Everything stopped. Then everyone said something at once, really loud.
“Shush! Calm down; it’s cosmetic. I just need a shower. Also, stop fighting. If you don’t, Mom will come here and I don’t want her to—”
“To what?” Mom walked through the door, limping a little. Her leg was bothering her again. Of average height, she used to be lean and muscular, but the injury had grounded her. She was softer now, with a rounder face. She had dark eyes like me, but her hair was chestnut brown.
Grandma Frida followed, about my height, thin, with a halo of platinum curls stained with machine grease. The familiar, comforting smell of engine oil, rubber, and gunpowder spread through the room. Grandma Frida saw me and her blue eyes got really big. Oh no.
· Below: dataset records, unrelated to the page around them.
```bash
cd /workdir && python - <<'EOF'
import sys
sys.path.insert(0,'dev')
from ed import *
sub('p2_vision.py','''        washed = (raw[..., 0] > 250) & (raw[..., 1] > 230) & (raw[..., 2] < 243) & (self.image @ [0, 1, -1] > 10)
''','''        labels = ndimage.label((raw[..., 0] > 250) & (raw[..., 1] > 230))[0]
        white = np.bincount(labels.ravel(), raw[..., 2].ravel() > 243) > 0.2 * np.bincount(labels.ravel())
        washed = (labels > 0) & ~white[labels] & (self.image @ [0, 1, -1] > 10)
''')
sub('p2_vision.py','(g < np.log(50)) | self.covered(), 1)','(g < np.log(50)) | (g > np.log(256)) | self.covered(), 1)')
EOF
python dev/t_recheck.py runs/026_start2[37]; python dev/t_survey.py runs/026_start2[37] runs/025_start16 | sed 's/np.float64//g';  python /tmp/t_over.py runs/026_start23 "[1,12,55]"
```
“Penelope, why is the baby hurt?”
The best defense is vigorous offense. “I’m not a baby. I’m twenty-five years old.” I was Grandma’s first grandchild. If she lived until I turned fifty, with grandchildren of my own, I’d still be “the baby.”
“How did this happen?” Mom asked.
Damn it. “Magic blast wave, wall, and a chair.”
“Blast wave?” Bern asked.
“The Rutger case.”
“I thought he was a dud.”
I shook my head. “Enerkinetic magic. He was a vet.”
Bern’s face fell. He frowned and marched out of the room.
“Arabella, get the first-aid kit,” Mom said. “Nevada, lie down. You may have a concussion.”
Arabella took off running.
“It’s not that bad! I don’t have a concussion.”
My mother turned and looked at me. I knew that look. That was the Sgt. Baylor look. There was no escape.
“Did paramedics look at you at the scene?”
“Yes.”
“What did they say?”
There was no point in lying. “They said I should go to the hospital just in case.”
My mother pinned me down with her stare. “Did you?”
“No.”
“Lie down.”
I sighed and surrendered to my fate.
The next morning I sat in the media room, eating the crepes and sausages Mom made for me. My neck still hurt. My side hurt worse.
Mom sat at the other end of the sectional, sipping her coffee and working on Arabella’s hair. Apparently the latest fashion among high schoolers involved elaborate braids, and Arabella had somehow cajoled Mom into helping her.
On the left side of the screen, a female news anchor with impossibly perfect hair profiled the recent arson at First National, while the right side of the screen showed a tornado of fire engulfing the building. The orange flames billowed out the windows.
“It’s awful,” Mom said.
“Did anybody die?” I asked.
“A security guard. His wife and their two children came by to drop off his dinner and were also burned, but they survived. Apparently Adam Pierce was involved.”
Everyone in Houston knew who Adam Pierce was. Magic users were segregated into five ranks: Minor, Average, Notable, Significant, and Prime. Born with a rare pyrokinetic talent, Pierce had Stainless Steel classification. A pyrokinetic was considered Average if he could melt a cubic foot of ice under a minute. In the same amount of time, Adam Pierce could conjure a fire that would melt a cubic foot of stainless steel. That made Pierce a Prime, the highest rank of magic user. Everybody wanted him—the military, Home Defense, and the private sector.